Jimi Fritze heard every word when doctors discussed harvesting his organs
In his hospital room. While he could hear them.
The horrific circumstances of the case involving Jimi Fritze, 43, have been reported by The Local.
But they bring to mind several cases that have developed in the United States, too, in disputes over how much an incapacitated person knows, and their chances for recovery.
Probably best known is the story of Terri Schiavo, about whom WND wrote hundreds of stories between the time of her mysterious incapacitation at age 26 and her death, at age 41, after hospital officials withheld food and water.
Her fight for life prompted the creation of Terri Schiavo Life & Hope Network, which in the years since has taken on the fight for several other patients who were found to be incapacitated, yet alive.

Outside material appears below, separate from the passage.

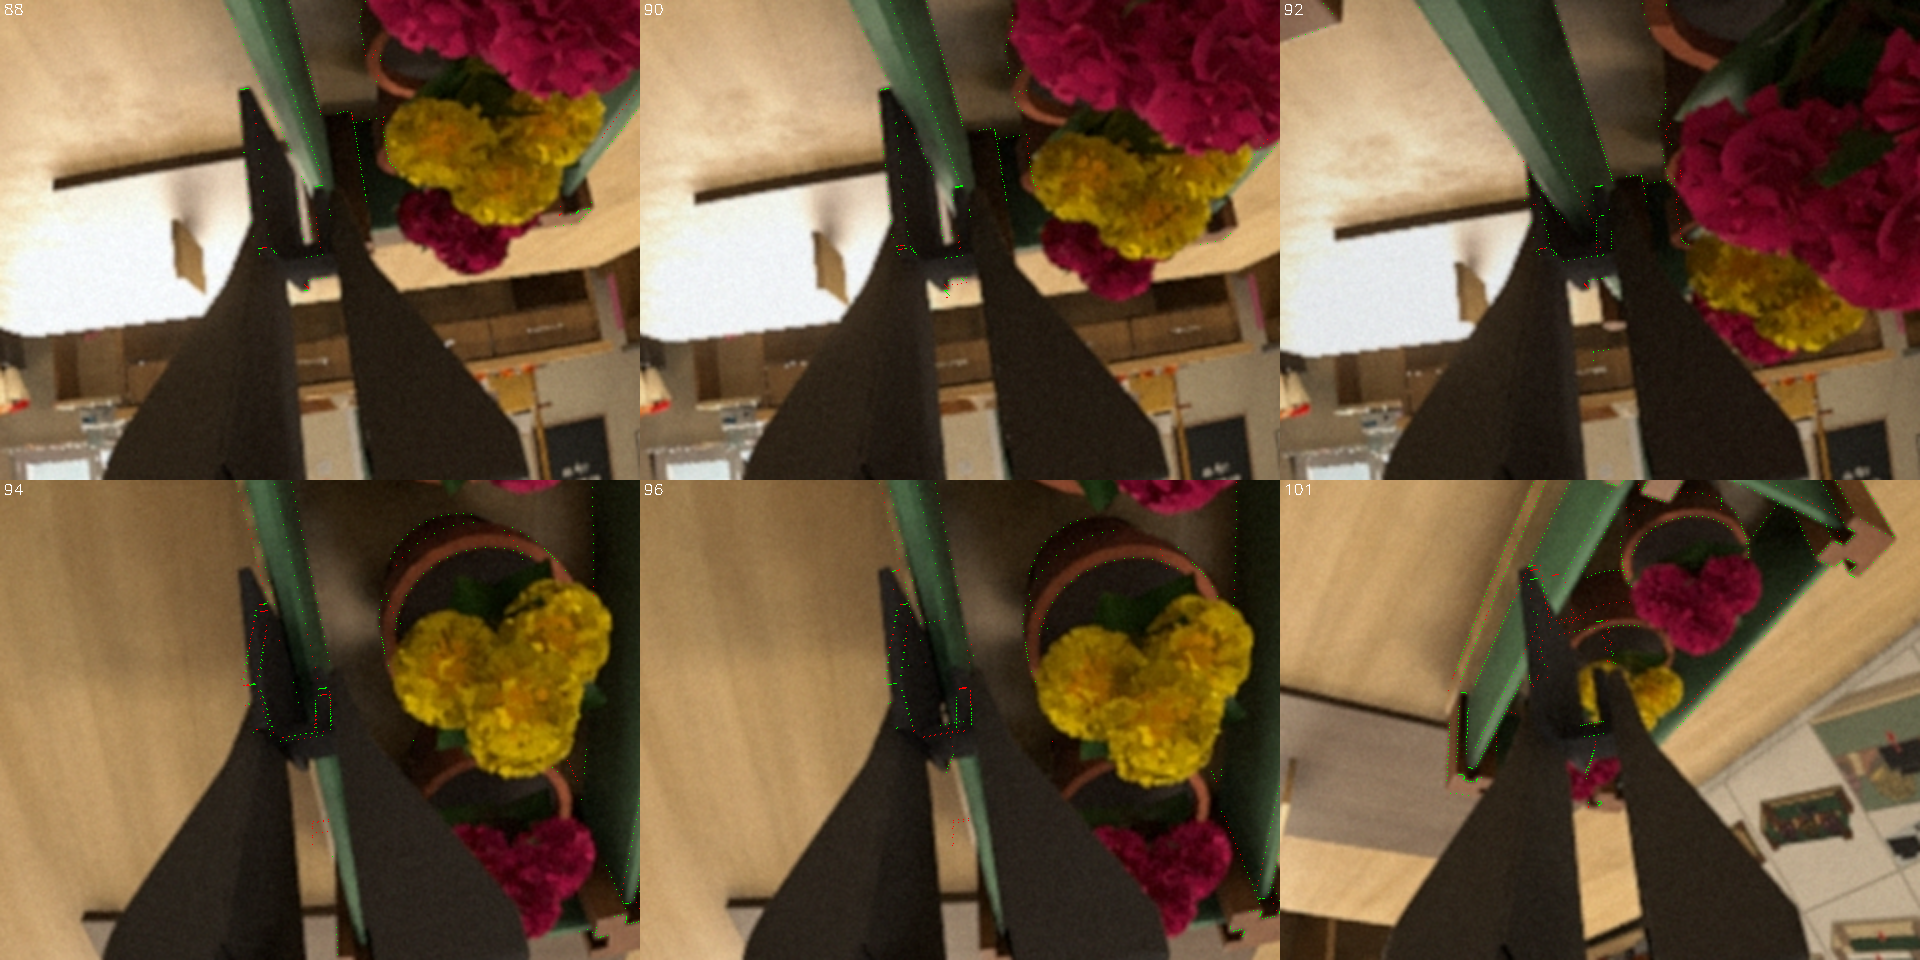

Bobby Schindler, Terri Schiavo’s brother, said about a recent case, “People need to realize that ethics boards, hospital boards have been making decisions [about treatments] we’re receiving or not receiving. It will be worse with government-controlled health care. They’re taking medical decisions out of the family’s hands and putting it into the hands of bean counters.”
His comments came in the case of teenager Jahi McMath, who was undergoing a tonsillectomy at a California hospital when things went horribly wrong. Doctors soon declared her brain-dead and, but for the fight by her parents, already would have shut off a ventilator to which she is attached.